Логистика говорения напоминает в какой-то степени любительскую игру в шахматы, где позволяется «брать ходы обратно» и где можно не увидеть часть ситуации на шахматной доске (даже не заметить, что королю объявлен шах!). Однако обратный ход не уничтожает звуковых волн, которые были произнесены: присутствующие слышали их и сделали свои выводы. Например:
(23) I felt like kiss — like shaking his hand.
«Мне захотелось поцеловать — попрощаться».
От прежнего направления можно отказаться ввиду изменения внешних обстоятельств:
(24) I felt like— Get out of here, Joe!
«Мне захотелось — Убирайся отсюда, Джо!»
Изменение может быть временным, и возобновление прежнего направления может повлечь (или не повлечь) за собой краткое повторение:
(25) I felt like — Get out of here, Joe! — like shaking his hand.

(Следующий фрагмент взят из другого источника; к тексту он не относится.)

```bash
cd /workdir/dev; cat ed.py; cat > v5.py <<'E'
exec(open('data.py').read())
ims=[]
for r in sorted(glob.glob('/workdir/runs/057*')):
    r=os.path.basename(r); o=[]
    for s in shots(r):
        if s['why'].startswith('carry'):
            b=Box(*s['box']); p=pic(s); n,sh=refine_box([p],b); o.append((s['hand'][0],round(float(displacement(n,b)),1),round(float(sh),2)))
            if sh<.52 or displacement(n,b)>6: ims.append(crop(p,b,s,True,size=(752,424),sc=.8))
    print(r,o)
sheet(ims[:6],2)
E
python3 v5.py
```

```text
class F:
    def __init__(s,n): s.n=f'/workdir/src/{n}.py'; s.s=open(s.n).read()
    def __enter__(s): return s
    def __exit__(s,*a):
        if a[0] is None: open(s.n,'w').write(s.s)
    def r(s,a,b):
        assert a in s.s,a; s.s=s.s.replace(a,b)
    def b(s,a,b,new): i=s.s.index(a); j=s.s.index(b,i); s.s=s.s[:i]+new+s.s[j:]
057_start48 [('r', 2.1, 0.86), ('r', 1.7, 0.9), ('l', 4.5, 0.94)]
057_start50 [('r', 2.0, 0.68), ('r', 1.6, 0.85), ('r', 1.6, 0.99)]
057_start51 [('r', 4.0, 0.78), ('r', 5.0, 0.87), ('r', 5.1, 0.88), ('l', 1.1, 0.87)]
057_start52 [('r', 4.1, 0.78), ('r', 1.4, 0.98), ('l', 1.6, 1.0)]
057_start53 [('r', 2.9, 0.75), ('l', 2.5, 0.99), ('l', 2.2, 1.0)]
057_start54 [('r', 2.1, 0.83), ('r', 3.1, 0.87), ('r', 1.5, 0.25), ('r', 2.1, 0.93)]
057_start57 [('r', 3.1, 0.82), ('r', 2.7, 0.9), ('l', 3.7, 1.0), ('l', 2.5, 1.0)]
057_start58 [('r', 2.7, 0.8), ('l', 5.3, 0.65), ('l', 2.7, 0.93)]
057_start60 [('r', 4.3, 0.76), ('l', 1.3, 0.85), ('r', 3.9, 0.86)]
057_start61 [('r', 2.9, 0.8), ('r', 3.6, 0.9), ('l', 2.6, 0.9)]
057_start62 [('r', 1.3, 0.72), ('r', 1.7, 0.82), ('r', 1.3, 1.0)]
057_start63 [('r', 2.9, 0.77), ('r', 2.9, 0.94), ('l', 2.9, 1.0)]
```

«Мне захотелось — Убирайся отсюда, Джо! — попрощаться».
Говорящий может «потерять нить» и построить предложение, не поддающееся синтаксическому анализу, которое тем не менее будет понято в его контексте.
(26) Empathy as a technique of behavioral research developed originally in psychiatry but later taken over by anthropologists, and some of the latter have put it to work in ways the psychiatrists never dreamed of.
«Эмпатия, как метод изучения поведения, первоначально развитый в психиатрии, но позднее принятый на вооружение антропологами,— и некоторые из них нашли ему такое применение, о каком никогда и не мечтали психиатры».
Читая эти строки, мы, пожалуй, сможем, наконец, прийти к пониманию различия между языком как абстрактной системой и тем, как реальные человеческие существа пользуются этой системой.
Однако одно общее явление препятствует этому: редукция слов в слитной речи. Я однажды хотел сказать: «people born and raised in a culture» «люди, рожденные и воспитанные в культуре», а выпалил: «people braised in а culture» «люди, тушенные в культуре». Каждый понял и то, что я сказал, и то, что намеревался сказать. Я не знаю, как анализировать данную фразу, чтобы выявить редукцию. Но до тех пор, пока мы не найдем пути к этому, наши грамматические теории будут оставаться неадекватными.
ЛИТЕРАТУРА
1. Noam Chomsky, Three Models for the Description of Language. «IRE-Trans. on Information Theory», vol. IT—2, 1956, pp. 113—124.
2. Noam Chomsky, Syntactic Structures,’s-Gravenhage, 1957 [русск. перев. см. в сб. „Новое в лингвистике44, вып. II, 1962, сгр. 412—527].
3. Zellig Harris, From Morpheme to Utterance, «Language», vol. 22, 1946, pp. 161—183.
4. Zellig H arris, Co-occurence and Transformation in Linguistic Structure, «Language», vol. 33, 1957, pp. 283—340 [русск. перев. см. в сб. „Новое в лингвистике44, вып. II, 1962, стр. 528—636].